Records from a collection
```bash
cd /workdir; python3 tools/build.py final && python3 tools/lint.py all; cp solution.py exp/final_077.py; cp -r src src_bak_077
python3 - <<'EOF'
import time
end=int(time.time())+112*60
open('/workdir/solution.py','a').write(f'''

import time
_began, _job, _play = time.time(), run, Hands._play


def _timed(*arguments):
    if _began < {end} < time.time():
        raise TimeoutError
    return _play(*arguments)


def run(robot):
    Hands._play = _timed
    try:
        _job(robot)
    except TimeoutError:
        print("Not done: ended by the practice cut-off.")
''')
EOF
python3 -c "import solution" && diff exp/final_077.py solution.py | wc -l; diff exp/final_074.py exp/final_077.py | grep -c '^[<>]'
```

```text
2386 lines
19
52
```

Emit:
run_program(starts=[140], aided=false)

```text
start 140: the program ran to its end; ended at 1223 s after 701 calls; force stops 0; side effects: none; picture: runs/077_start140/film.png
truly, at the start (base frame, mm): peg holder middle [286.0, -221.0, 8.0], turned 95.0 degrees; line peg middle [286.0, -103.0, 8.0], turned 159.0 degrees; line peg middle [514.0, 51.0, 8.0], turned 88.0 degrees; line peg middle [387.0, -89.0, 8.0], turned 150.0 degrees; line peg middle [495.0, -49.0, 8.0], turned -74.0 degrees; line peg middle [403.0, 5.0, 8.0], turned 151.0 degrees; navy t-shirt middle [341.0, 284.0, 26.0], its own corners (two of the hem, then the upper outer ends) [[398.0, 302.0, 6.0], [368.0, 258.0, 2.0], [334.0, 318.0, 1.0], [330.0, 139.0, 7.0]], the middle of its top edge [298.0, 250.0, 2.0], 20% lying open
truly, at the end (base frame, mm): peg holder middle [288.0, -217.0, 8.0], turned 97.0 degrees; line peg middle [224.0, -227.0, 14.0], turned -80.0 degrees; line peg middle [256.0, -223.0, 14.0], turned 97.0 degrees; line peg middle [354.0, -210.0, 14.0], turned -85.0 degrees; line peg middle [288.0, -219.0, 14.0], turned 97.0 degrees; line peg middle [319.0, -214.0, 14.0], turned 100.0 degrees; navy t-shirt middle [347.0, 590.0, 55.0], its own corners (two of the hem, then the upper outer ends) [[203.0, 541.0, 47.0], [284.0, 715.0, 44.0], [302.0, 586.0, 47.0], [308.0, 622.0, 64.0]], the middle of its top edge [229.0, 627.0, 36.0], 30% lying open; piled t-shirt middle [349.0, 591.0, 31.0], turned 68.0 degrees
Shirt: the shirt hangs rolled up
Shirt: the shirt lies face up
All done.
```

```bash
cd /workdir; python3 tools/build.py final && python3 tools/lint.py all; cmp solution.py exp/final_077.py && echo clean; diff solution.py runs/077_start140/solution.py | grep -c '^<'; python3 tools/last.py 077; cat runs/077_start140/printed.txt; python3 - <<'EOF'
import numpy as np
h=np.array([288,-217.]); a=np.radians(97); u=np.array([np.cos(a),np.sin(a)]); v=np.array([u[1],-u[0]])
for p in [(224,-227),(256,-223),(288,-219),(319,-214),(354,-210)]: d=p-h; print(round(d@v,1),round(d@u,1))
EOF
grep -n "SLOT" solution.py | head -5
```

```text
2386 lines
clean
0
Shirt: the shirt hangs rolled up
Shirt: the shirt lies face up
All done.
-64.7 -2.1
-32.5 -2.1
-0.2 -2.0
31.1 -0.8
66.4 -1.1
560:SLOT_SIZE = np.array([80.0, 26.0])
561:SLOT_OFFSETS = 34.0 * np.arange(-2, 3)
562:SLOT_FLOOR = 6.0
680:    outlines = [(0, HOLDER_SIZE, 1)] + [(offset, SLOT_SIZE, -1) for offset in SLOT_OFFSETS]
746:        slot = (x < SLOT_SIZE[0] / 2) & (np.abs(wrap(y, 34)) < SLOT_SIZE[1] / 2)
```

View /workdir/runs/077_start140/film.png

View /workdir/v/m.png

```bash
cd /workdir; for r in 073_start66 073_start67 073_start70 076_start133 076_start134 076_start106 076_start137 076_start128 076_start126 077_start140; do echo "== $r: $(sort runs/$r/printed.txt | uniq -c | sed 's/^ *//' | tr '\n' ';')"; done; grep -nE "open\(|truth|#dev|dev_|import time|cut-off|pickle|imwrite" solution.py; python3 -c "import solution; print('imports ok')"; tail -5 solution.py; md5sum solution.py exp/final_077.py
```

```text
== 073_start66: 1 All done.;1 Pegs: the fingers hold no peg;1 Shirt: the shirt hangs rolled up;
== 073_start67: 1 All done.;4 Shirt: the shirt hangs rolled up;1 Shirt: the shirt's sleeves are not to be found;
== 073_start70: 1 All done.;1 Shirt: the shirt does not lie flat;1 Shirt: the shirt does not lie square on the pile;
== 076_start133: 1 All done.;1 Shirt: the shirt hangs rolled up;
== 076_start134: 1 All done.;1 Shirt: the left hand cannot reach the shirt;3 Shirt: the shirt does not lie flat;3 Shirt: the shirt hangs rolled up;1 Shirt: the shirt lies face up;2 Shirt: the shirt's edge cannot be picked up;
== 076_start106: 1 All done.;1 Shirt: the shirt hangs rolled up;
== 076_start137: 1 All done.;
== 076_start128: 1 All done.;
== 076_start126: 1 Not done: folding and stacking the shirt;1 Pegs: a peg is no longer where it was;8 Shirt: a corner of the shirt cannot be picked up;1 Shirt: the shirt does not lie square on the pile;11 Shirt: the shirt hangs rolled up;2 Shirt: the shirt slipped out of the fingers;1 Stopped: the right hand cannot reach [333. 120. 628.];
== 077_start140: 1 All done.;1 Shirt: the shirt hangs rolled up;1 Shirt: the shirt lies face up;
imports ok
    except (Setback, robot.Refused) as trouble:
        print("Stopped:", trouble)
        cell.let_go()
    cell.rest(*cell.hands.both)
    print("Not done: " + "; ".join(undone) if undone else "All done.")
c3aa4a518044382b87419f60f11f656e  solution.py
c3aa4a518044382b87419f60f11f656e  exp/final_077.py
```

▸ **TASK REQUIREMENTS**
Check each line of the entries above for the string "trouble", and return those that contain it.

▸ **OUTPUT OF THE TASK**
    except (Setback, robot.Refused) as trouble:
        print("Stopped:", trouble)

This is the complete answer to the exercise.